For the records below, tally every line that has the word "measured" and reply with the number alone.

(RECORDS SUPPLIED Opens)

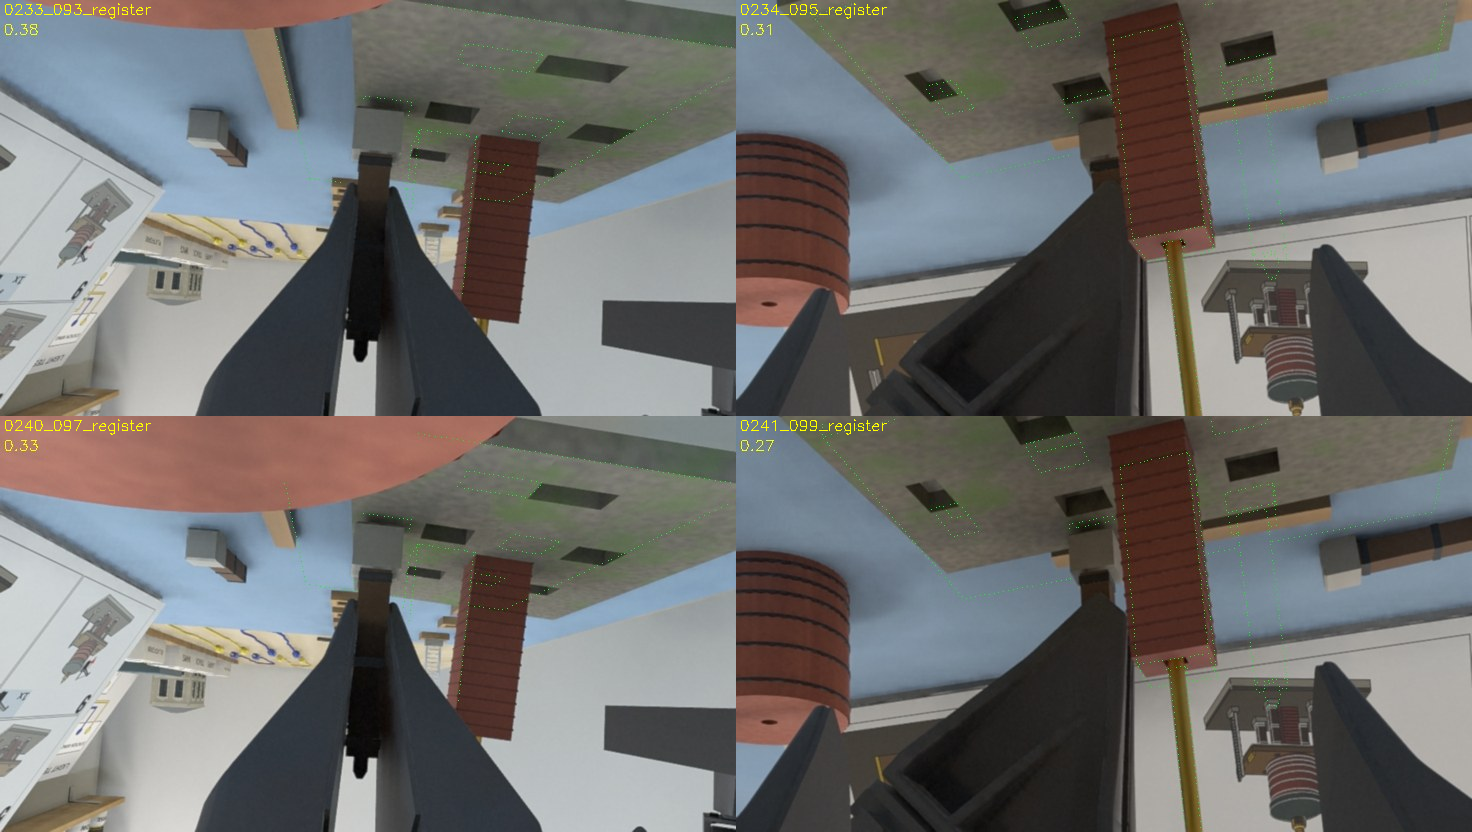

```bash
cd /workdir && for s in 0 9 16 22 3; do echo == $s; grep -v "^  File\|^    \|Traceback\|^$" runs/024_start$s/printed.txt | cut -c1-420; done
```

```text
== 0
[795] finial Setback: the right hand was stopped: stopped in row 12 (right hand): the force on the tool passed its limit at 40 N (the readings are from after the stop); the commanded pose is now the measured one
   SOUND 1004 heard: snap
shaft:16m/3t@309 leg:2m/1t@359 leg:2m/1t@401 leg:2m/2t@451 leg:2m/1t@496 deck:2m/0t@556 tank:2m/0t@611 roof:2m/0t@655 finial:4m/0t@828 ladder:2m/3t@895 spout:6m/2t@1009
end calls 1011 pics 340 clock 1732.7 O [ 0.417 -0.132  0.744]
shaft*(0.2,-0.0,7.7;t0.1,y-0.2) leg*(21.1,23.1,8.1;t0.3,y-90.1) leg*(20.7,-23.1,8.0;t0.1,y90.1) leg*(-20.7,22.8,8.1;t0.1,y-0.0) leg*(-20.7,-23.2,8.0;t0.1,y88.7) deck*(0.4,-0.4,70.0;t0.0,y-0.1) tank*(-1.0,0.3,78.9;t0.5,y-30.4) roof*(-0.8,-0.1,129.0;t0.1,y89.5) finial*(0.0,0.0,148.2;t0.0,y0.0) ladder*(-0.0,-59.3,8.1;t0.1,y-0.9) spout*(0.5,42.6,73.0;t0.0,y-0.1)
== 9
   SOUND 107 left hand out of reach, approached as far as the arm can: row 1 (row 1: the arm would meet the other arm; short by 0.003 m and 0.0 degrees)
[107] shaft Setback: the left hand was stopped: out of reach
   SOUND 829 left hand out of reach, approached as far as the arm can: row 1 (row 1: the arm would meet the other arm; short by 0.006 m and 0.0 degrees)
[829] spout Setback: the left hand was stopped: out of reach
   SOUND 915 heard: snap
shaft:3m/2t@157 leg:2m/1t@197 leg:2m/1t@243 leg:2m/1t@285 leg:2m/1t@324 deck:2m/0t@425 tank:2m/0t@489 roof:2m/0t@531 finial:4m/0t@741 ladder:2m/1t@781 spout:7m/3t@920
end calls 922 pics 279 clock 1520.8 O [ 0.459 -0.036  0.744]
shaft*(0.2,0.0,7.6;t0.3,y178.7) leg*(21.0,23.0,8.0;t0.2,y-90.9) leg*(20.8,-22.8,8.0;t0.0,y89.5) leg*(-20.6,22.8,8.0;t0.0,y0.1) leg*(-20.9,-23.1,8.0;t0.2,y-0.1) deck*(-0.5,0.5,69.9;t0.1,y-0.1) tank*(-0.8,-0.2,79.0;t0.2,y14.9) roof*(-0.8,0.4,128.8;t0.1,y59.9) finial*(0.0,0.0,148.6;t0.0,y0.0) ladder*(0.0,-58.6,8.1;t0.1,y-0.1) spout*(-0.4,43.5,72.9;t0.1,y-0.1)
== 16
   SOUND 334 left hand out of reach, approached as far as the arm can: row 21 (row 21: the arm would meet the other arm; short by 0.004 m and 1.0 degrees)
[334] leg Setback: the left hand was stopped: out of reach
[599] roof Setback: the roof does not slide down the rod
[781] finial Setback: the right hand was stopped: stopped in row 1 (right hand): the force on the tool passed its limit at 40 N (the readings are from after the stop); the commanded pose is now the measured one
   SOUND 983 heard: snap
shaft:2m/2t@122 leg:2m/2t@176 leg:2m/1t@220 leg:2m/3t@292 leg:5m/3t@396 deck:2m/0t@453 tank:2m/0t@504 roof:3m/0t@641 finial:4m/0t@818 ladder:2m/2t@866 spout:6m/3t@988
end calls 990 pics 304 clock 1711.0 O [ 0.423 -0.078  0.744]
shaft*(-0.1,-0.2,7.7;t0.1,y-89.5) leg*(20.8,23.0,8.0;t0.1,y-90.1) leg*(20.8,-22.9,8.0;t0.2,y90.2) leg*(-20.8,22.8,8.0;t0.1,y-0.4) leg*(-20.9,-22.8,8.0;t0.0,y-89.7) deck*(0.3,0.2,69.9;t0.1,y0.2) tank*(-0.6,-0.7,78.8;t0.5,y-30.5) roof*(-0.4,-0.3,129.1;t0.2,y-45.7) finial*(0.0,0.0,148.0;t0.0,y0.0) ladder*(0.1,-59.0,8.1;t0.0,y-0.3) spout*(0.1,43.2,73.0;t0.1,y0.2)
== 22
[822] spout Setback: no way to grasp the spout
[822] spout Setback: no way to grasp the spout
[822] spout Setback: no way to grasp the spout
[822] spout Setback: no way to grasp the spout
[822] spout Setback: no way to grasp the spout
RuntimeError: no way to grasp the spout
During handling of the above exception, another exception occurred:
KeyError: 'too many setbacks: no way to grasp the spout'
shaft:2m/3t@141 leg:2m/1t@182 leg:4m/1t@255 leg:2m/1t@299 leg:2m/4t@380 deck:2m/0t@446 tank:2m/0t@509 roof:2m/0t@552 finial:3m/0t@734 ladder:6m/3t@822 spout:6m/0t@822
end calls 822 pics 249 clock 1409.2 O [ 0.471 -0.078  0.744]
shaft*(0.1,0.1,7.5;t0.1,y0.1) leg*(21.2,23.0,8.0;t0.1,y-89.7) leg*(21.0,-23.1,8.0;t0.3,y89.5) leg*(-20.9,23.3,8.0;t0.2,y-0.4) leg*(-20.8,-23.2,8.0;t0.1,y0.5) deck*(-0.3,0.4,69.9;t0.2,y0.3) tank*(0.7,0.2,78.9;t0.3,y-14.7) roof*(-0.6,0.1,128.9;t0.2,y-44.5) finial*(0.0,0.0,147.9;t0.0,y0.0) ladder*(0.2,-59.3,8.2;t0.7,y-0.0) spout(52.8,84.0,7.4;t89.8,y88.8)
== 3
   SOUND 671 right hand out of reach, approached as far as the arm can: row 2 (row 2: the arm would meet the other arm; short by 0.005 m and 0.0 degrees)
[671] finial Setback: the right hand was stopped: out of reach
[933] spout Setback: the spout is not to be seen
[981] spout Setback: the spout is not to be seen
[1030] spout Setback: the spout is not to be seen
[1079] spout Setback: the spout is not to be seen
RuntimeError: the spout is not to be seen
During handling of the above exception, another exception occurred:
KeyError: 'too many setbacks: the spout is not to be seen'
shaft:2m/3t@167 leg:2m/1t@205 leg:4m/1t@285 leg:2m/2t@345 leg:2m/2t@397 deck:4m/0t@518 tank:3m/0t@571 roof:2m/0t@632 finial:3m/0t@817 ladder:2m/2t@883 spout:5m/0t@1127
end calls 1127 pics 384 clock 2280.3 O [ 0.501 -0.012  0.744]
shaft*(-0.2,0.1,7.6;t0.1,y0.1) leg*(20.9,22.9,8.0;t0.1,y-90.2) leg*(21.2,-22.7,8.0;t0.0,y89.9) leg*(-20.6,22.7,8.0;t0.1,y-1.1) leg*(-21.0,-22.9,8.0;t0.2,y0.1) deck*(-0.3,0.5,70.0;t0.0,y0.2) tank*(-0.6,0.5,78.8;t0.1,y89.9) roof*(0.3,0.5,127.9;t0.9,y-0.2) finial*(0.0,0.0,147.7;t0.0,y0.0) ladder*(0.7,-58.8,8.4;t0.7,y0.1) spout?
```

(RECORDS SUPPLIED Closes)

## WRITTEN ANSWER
2